As far as gendered spaces are concerned, Gaál-Szabó claims that Hurston’s novels use spatial settings to explore how the female body is produced in hegemonic masculine social space and how women retain subjectivity through the counterhegemonic activity of shaping their own spaces. As part of this argument, chapter six shows how masculine space in Hurston is “transparent,” it is a homogeneous space that silences females. Then, interestingly, female social space is shown to bear “similar traits as masculine space because as it is structured on similar premises as its masculine counterpart, it maintains the female status quo through subversive power mechanisms.” (94) Therefore it is named after its masculine counterpart and is called transparent female space. In chapter seven, Hurston’s feminine spatiality is theorized. Gaál-Szabó finds that “Hurston moves beyond the binary of male/female, establishes a feminine sense of place apart from masculine social place, yet within it.” (101) This means that women construct places for themselves within the framework of masculine spaces, and their identity is constituted and negotiated in there. There are three kinds of such feminine places in Hurston: domestic space, the back yard, and outside these some sort of a built outside environment. Just one example, again the pear tree in the yard: it is an image of passive female subject in the form of the blooming tree that is dominated by masculine action, the bees. This is quite a traditional image of gender relations. Yet, this is also the space where Janie meditates, the place she comes back to, and where she thinks about herself; and so it becomes a filter, represents a set of values independent of the masculine world. Gaál-Szabó identifies this transformation of the function of a given female space “unsilencing” (107) (in the line of De Lauretis’ space-off, or Augé’s nonplace), the cultural act of reimmersion. Janie subverts controlling images of the black female and proposes an autonomous subjectivity yet embedded in a socio-cultural space. This process of thirding (Bhabha) establishes an integrated cultural space that allows the African American individual to become an agent within his/her culture.

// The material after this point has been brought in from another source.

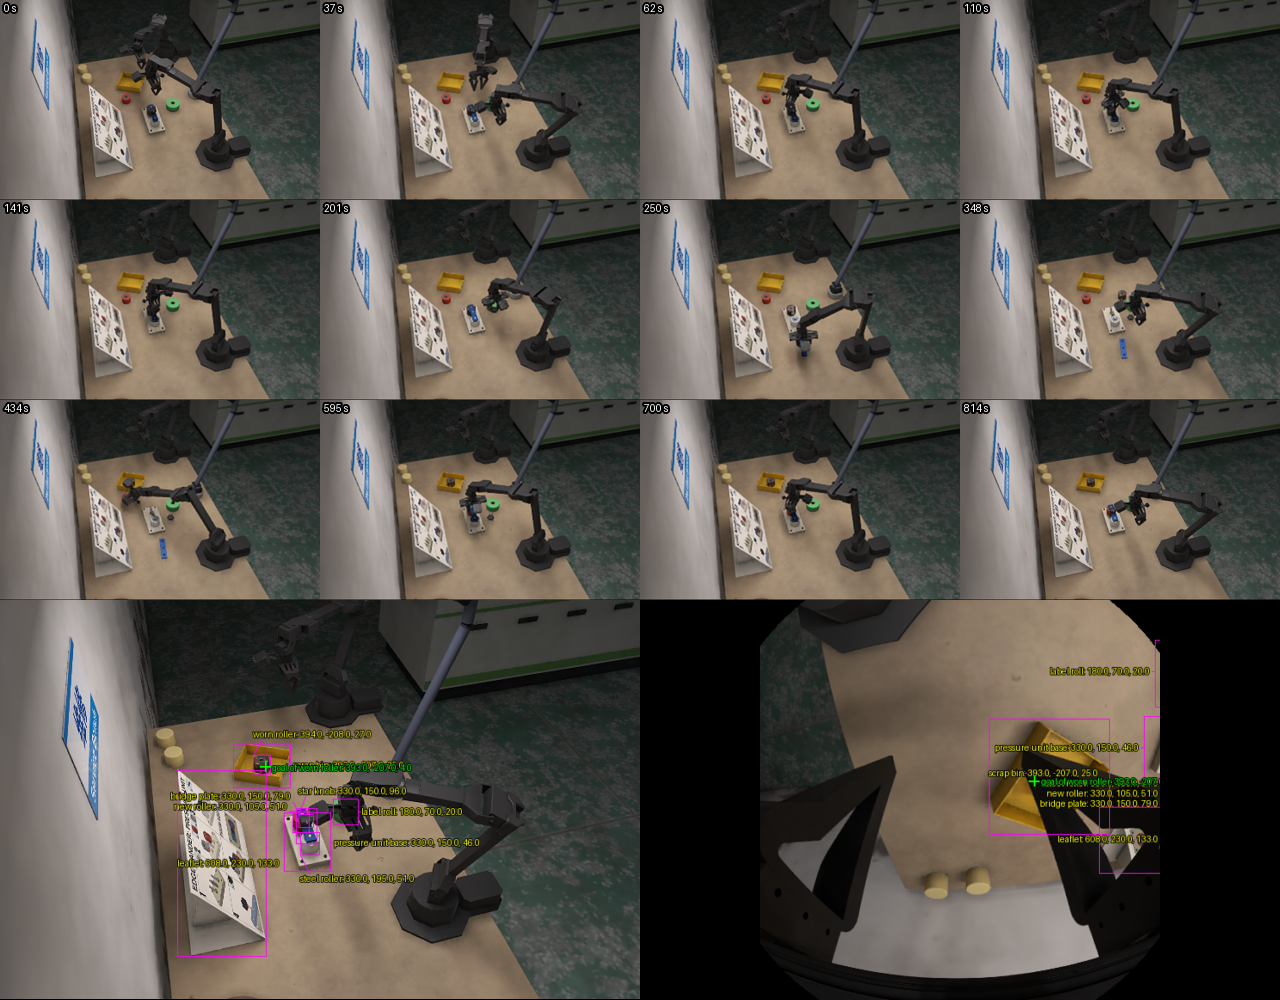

The book performs a thoughtful act of critical positioning. It reinterprets Hurston’s position in relation to her African American male contemporaries from the perspective of cultural space along two constraints (culture and gender). At the same time, this focus represents a challenge for language oriented readings of Hurston’s texts. Although structurally clear, sometimes the book proves to be a difficult read because the introductory theoretical passages tend to be quite densely packed with information in each chapter. As a case in point, let me refer to the use of De Lauretis’ concept of the “space-off” used and critiqued in chapter 7. The concept is used and explained and critiqued (“the movement in and out of gender does not mean the abolition of gender in space-off but the inversion of gender in these spaces” (101)), then an overarching argument is built on this correction, namely that “feminine spaces, thus feminine subjectivity, are not merely ideological constructs” (101), and “Hurston’s characters perform their subjectivities, … proving an always already presence of the subject as a holistic, irreducible unit” (101). Then the concept of the space-off leads to yet another concept, Raoul Eshelman’s idea of performatist fiction (102) where subjects can resist totalization and contextualization, can be culturally reimmersed. – Given the importance of this line of thought for the argumentation and given that Eshelman explains this idea in the context of architectural space and fictional space as well, its integration into the preliminary discussion in the chapter on the theories of space would be enlightening. All the more so when taking into account that there is a lot at stake in this idea of the subject in terms of possible theoretical positions beyond postmodernism.